The DNRED went to the home of this father in 2022. Customs agents then discovered 8,500 items distributed randomly in a modest apartment. “We realize that they are almost everywhere, we find them in a television cabinet, in freezer bags, in boxes in the four corners of the apartment,” said one of the investigators, a specialist in the trafficking of cultural goods, at France Inter. Among the packaging, a trash bag catches their attention. Inside are two small metal plates that Louvre experts will identify as an incantation plate and an exemption plate. The heritage value of these objects is inestimable, experts say.

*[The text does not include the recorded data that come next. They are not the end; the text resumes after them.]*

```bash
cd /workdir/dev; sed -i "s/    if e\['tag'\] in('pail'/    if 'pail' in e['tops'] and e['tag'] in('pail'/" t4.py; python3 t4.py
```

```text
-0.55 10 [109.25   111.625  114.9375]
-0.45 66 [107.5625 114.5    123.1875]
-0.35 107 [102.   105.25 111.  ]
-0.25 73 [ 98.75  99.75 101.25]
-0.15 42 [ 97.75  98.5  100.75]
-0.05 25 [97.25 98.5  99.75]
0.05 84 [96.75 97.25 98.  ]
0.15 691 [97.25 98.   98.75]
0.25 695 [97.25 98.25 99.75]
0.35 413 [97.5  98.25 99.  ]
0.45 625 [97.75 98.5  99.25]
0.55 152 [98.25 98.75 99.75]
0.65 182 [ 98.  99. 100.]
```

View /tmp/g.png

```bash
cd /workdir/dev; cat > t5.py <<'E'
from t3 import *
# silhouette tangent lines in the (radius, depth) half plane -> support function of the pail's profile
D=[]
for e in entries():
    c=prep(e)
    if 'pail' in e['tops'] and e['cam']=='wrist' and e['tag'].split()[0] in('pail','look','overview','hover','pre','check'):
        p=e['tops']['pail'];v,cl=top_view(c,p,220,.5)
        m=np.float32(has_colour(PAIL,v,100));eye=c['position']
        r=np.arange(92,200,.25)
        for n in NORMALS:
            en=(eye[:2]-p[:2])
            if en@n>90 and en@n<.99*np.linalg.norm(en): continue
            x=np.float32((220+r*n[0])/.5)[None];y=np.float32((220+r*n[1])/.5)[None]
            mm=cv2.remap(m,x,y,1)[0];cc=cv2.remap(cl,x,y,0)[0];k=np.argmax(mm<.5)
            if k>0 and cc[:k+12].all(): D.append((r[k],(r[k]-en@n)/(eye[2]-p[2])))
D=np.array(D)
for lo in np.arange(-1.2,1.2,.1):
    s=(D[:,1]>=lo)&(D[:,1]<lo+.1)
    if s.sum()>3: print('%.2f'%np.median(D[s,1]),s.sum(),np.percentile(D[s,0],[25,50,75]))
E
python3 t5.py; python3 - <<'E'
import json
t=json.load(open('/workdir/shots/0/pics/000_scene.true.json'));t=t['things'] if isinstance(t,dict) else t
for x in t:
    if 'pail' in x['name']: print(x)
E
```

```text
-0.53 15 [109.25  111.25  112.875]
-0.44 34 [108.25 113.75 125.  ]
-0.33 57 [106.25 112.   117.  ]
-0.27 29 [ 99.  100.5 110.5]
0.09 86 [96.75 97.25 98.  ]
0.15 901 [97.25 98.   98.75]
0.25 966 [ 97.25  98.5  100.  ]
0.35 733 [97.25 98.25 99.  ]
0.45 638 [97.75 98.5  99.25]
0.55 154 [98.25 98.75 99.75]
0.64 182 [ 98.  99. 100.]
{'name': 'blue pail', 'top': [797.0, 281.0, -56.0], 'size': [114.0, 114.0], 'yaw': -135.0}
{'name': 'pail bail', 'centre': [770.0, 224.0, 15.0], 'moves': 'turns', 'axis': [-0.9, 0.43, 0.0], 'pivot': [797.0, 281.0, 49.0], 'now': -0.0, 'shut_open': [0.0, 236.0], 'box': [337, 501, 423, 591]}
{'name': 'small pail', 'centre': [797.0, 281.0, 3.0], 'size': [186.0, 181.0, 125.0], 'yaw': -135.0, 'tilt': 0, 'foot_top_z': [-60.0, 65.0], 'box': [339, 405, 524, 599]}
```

This looting was made possible by networks “worthy of drug traffickers,” notes a member of customs. An investigator specializing in the trafficking of cultural goods explains to France Inter: “Generally, pieces are looted from villages by people who are in fairly precarious situations. The mafiosi will provide them with metal detectors so that they can search for treasures in their locality according to the stories they have heard and which have passed down through the generations. Once these materials have been recovered, collectors will go from village to village to buy these objects at a low price, and certainly not at the European market price.” The parts are also sent to the European Union “by transit countries – Austria, the Netherlands, Switzerland – which eventually arrive in France,” a manager of the DNRED investigation service told AFP.

The man responsible for selling the items must soon be summoned to court. He faces up to ten years in prison and a fine of 15 million euros, the looting having been committed by an organized gang. As for the objects themselves, French diplomacy will return them to Turkey. Damage to excavation sites, on the other hand, is irreversible.